Fandom: Avengers, Captain America
Tony Stark is an asshole. A genius, a superhero, yes, but he’s still an asshole -- this is public knowledge. He’s done his homework on his teammates, read their files, hacked into S.H.I.E.L.D.’s database and read the files they didn’t give him, so he has all the information he needs to be an absolutely obnoxious asshole to all of them. Most of the time, he just wants to see how they’ll react, to see if they’ll squirm. He’s got a whole category of snarky remarks for that. Sometimes he’s just pissed off and takes it out on whoever he sees; this is more risky, so he usually does it when he’s in the suit.

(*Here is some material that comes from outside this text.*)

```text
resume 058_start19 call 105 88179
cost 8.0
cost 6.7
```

In either case, he’s made it his unofficial mission to find every possible way to annoy his teammates. The problem is that his teammates are surprisingly resistant to being annoyed. Natasha and Clint have both had extensive training from S.H.I.E.L.D. in remaining calm under all possible circumstances. He’s managed to make Clint twitchy, but nothing more. Thor doesn’t even understand most of Tony’s jibes, but he’s had moderate success by insulting Thor’s parentage. There is an endless well of material to mock Bruce with, but most of the time that they’re together either Tony is absorbed in work or Bruce is the Hulk, and really doesn’t understand much of anything at all.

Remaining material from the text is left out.